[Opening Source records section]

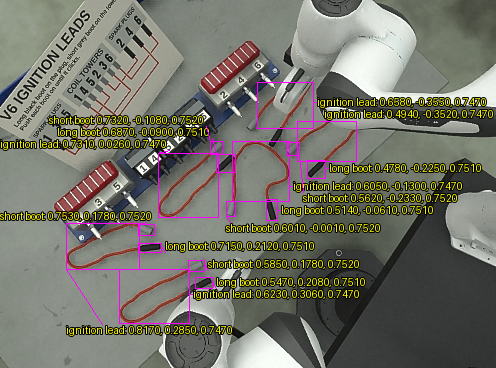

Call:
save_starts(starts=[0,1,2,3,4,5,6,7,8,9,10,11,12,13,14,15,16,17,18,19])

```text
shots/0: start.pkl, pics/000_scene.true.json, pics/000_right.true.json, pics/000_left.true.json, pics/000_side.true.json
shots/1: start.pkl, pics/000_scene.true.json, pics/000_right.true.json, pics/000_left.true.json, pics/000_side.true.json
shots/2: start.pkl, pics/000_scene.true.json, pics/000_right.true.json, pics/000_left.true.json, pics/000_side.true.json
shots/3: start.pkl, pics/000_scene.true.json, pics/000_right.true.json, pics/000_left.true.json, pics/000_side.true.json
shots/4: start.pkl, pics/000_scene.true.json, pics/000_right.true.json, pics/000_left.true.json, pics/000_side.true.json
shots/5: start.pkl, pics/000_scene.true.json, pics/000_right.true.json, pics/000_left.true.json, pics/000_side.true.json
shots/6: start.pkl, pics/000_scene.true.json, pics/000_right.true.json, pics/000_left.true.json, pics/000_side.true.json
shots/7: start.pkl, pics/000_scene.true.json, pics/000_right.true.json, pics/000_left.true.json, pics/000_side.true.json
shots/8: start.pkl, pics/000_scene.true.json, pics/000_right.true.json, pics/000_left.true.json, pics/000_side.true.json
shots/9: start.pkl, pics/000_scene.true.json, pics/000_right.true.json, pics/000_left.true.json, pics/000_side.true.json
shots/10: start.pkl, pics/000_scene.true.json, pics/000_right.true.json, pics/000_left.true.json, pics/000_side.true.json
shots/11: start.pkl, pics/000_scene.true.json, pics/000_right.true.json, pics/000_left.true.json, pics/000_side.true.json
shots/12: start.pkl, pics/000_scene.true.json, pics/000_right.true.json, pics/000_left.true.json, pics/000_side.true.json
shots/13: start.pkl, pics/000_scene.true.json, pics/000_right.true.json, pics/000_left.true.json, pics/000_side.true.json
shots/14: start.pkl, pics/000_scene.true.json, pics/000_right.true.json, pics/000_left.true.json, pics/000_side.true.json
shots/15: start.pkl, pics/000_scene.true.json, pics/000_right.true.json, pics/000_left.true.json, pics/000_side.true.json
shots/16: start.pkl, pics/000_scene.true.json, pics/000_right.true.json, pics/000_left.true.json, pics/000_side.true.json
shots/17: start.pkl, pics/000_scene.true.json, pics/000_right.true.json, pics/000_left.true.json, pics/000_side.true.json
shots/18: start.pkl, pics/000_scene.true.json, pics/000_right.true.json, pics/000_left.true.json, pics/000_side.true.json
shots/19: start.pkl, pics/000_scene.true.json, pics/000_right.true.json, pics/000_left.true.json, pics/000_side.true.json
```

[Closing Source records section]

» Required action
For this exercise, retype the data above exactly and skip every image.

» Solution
Call:
save_starts(starts=[0,1,2,3,4,5,6,7,8,9,10,11,12,13,14,15,16,17,18,19])

```text
shots/0: start.pkl, pics/000_scene.true.json, pics/000_right.true.json, pics/000_left.true.json, pics/000_side.true.json
shots/1: start.pkl, pics/000_scene.true.json, pics/000_right.true.json, pics/000_left.true.json, pics/000_side.true.json
shots/2: start.pkl, pics/000_scene.true.json, pics/000_right.true.json, pics/000_left.true.json, pics/000_side.true.json
shots/3: start.pkl, pics/000_scene.true.json, pics/000_right.true.json, pics/000_left.true.json, pics/000_side.true.json
shots/4: start.pkl, pics/000_scene.true.json, pics/000_right.true.json, pics/000_left.true.json, pics/000_side.true.json
shots/5: start.pkl, pics/000_scene.true.json, pics/000_right.true.json, pics/000_left.true.json, pics/000_side.true.json
shots/6: start.pkl, pics/000_scene.true.json, pics/000_right.true.json, pics/000_left.true.json, pics/000_side.true.json
shots/7: start.pkl, pics/000_scene.true.json, pics/000_right.true.json, pics/000_left.true.json, pics/000_side.true.json
shots/8: start.pkl, pics/000_scene.true.json, pics/000_right.true.json, pics/000_left.true.json, pics/000_side.true.json
shots/9: start.pkl, pics/000_scene.true.json, pics/000_right.true.json, pics/000_left.true.json, pics/000_side.true.json
shots/10: start.pkl, pics/000_scene.true.json, pics/000_right.true.json, pics/000_left.true.json, pics/000_side.true.json
shots/11: start.pkl, pics/000_scene.true.json, pics/000_right.true.json, pics/000_left.true.json, pics/000_side.true.json
shots/12: start.pkl, pics/000_scene.true.json, pics/000_right.true.json, pics/000_left.true.json, pics/000_side.true.json
shots/13: start.pkl, pics/000_scene.true.json, pics/000_right.true.json, pics/000_left.true.json, pics/000_side.true.json
shots/14: start.pkl, pics/000_scene.true.json, pics/000_right.true.json, pics/000_left.true.json, pics/000_side.true.json
shots/15: start.pkl, pics/000_scene.true.json, pics/000_right.true.json, pics/000_left.true.json, pics/000_side.true.json
shots/16: start.pkl, pics/000_scene.true.json, pics/000_right.true.json, pics/000_left.true.json, pics/000_side.true.json
shots/17: start.pkl, pics/000_scene.true.json, pics/000_right.true.json, pics/000_left.true.json, pics/000_side.true.json
shots/18: start.pkl, pics/000_scene.true.json, pics/000_right.true.json, pics/000_left.true.json, pics/000_side.true.json
shots/19: start.pkl, pics/000_scene.true.json, pics/000_right.true.json, pics/000_left.true.json, pics/000_side.true.json
```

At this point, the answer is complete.